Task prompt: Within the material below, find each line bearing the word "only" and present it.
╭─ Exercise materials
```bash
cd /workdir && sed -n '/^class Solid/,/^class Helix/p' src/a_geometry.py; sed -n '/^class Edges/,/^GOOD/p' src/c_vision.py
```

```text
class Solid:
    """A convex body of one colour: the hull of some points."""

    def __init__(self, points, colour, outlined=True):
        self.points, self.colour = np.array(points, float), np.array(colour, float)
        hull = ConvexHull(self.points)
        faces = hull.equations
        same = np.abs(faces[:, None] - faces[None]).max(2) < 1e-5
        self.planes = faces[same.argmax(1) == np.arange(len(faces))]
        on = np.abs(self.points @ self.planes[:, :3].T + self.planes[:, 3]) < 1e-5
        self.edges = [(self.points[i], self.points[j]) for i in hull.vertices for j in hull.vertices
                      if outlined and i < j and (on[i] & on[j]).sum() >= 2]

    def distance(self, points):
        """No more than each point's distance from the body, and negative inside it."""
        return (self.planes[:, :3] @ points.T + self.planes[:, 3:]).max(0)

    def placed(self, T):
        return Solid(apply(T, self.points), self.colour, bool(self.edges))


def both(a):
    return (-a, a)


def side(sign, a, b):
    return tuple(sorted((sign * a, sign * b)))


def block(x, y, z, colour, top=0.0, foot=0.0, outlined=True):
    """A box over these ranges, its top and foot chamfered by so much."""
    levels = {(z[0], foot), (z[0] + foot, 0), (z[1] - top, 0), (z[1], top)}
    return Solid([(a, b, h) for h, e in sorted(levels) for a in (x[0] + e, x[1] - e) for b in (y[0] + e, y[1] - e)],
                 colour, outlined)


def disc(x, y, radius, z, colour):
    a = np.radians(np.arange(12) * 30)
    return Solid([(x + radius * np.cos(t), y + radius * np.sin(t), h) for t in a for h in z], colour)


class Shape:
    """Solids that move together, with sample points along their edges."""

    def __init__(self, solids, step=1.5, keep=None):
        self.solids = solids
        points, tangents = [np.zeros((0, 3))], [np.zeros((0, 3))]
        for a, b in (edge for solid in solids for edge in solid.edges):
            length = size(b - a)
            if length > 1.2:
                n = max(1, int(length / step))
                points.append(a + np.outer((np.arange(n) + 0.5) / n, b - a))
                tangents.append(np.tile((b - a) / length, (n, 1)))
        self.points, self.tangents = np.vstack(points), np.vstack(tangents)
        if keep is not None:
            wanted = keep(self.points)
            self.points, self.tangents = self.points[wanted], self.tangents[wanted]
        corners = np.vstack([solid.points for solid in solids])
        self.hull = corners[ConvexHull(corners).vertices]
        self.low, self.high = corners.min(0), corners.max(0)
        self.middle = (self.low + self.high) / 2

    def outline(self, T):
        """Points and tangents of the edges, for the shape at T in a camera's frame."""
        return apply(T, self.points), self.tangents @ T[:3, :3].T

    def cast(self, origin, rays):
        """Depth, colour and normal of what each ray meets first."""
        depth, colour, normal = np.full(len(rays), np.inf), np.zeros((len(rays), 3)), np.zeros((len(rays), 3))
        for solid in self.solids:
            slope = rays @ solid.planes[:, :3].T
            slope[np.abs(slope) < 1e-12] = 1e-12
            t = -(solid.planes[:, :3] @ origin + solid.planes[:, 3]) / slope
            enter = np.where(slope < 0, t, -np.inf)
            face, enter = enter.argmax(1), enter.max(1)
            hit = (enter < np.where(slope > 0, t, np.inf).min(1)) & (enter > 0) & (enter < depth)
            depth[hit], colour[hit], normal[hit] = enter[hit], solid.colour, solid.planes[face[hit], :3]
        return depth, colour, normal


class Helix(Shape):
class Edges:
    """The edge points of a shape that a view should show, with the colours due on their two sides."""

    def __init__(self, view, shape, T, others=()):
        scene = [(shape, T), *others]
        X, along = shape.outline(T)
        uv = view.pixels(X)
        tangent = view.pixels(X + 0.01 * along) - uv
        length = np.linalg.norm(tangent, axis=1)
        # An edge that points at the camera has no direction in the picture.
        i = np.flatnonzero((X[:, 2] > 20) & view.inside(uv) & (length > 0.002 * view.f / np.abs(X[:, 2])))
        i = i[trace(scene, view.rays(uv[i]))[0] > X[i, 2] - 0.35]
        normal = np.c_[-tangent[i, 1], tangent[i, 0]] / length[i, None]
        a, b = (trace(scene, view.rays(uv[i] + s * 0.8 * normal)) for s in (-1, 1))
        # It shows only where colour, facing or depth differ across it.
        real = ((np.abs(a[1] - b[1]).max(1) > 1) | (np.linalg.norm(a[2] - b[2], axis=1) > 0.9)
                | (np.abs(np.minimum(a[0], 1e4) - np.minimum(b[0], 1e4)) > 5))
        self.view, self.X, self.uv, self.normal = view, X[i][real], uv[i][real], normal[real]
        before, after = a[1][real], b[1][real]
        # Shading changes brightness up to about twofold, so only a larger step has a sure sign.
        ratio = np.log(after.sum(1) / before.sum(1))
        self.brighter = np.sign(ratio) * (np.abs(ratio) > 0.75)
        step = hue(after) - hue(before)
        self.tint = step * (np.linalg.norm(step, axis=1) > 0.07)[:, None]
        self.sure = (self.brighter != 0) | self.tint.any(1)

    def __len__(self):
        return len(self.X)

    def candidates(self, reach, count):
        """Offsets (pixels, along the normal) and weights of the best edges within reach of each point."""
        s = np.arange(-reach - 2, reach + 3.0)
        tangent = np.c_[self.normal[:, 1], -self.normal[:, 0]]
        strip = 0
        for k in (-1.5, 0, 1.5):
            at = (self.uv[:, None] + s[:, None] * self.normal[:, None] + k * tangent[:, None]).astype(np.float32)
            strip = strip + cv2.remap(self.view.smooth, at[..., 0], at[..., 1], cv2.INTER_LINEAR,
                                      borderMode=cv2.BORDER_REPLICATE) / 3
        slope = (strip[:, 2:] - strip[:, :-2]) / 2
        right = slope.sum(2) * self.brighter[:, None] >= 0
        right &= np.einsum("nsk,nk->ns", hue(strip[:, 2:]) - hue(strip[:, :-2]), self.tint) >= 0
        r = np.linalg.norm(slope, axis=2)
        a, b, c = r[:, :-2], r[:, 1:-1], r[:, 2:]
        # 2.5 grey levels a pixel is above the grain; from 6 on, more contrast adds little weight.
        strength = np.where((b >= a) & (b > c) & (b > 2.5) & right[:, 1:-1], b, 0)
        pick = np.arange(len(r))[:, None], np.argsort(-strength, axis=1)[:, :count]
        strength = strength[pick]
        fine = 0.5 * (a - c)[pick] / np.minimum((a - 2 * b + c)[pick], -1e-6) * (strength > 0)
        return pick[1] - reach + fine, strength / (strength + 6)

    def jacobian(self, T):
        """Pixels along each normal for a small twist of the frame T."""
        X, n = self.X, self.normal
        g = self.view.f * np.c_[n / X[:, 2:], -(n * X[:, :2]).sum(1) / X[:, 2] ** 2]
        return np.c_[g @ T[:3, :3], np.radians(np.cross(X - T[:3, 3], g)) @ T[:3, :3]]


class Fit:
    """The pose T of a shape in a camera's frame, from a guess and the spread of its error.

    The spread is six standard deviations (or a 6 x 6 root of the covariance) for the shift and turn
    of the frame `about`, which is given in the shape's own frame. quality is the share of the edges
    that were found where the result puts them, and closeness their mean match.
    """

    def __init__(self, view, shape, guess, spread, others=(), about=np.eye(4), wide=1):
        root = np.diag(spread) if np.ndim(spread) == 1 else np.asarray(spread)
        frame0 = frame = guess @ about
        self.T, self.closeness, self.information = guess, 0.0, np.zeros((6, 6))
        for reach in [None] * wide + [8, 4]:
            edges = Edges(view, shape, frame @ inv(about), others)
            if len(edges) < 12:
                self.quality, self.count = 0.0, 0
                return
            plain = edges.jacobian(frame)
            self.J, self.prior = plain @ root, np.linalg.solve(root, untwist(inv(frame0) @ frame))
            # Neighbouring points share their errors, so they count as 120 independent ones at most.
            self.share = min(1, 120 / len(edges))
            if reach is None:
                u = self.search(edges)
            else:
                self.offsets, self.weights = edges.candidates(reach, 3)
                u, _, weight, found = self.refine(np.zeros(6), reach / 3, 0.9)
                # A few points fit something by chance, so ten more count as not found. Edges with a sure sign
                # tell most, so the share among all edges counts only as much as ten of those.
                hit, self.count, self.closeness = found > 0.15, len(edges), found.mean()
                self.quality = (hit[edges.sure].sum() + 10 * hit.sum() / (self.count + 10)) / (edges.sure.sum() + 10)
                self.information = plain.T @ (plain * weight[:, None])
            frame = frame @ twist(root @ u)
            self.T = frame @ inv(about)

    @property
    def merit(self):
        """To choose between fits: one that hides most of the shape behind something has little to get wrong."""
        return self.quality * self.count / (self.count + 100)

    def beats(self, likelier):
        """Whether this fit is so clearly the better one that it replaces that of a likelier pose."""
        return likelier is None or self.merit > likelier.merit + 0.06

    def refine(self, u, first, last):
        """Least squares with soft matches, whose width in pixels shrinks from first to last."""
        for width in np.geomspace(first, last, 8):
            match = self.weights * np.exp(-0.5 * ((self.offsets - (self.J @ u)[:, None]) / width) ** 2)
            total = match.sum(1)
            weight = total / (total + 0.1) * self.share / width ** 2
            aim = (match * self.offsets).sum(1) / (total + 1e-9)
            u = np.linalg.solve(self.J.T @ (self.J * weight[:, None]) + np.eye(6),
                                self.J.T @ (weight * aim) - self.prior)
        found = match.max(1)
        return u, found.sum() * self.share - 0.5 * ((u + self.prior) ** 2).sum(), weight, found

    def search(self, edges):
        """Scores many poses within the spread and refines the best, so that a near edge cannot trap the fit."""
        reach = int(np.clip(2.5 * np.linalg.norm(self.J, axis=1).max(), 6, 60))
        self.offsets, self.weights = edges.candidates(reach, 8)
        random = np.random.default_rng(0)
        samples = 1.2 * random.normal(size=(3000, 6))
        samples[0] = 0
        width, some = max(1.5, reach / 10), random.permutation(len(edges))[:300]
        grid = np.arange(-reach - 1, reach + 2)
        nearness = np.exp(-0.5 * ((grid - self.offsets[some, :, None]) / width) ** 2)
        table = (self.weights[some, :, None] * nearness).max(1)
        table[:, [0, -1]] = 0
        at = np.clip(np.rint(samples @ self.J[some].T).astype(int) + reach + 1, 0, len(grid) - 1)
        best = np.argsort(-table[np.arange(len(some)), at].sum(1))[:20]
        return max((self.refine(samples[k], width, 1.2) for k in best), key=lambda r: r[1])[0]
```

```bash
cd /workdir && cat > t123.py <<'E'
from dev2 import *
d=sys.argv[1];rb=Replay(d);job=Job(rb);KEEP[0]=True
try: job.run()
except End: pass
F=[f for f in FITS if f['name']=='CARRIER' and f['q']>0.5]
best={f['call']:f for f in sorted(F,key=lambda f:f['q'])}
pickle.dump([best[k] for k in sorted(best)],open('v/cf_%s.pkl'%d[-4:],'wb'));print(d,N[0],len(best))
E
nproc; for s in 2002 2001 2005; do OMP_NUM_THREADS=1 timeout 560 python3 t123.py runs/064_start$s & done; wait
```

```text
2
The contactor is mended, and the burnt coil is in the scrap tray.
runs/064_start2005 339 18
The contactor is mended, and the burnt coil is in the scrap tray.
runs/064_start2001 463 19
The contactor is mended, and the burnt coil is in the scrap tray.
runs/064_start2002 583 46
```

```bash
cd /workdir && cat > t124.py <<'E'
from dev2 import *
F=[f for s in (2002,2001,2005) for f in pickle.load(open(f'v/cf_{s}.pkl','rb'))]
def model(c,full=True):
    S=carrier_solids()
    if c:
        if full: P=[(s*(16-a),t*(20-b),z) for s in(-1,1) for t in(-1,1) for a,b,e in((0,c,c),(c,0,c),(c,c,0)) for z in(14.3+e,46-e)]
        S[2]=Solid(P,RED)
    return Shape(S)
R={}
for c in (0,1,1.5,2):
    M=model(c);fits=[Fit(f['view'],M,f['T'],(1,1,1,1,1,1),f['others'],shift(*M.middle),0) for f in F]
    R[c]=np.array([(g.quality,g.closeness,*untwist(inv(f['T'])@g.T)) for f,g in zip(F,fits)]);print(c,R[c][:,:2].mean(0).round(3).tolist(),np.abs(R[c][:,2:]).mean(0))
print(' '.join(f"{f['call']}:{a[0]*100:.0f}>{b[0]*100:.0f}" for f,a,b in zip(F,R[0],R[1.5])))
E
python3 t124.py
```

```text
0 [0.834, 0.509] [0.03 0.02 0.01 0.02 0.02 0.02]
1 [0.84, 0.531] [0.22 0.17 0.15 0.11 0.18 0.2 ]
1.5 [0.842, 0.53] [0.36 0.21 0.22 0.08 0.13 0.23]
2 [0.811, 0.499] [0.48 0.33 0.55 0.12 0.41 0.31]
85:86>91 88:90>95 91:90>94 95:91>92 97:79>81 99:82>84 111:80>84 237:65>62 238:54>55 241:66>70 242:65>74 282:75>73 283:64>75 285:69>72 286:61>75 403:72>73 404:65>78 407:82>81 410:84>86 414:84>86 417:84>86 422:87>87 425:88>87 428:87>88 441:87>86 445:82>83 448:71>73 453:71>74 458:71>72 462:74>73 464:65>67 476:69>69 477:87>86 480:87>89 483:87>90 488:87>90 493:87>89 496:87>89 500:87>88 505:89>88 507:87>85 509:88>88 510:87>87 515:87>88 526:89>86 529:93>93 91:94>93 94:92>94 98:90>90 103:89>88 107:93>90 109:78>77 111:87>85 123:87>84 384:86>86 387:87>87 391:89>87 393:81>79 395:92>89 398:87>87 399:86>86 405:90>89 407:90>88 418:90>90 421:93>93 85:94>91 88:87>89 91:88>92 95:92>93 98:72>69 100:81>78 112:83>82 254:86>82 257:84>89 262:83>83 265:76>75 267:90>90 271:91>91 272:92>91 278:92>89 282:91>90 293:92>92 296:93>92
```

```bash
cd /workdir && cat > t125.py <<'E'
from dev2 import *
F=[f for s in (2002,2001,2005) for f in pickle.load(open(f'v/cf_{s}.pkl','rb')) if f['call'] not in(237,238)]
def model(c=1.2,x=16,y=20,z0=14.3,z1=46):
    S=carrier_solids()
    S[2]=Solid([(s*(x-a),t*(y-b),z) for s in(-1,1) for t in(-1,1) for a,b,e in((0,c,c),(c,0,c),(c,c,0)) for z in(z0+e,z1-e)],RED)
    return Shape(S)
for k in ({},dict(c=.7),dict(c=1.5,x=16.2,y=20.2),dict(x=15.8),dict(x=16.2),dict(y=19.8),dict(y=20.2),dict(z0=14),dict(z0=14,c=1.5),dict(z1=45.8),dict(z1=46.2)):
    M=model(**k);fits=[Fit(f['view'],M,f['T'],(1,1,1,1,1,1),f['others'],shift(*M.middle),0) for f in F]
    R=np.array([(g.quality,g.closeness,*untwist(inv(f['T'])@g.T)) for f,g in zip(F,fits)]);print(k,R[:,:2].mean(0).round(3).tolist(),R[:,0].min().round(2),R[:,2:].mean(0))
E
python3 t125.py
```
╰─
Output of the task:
        # It shows only where colour, facing or depth differ across it.
        # Shading changes brightness up to about twofold, so only a larger step has a sure sign.
                # tell most, so the share among all edges counts only as much as ten of those.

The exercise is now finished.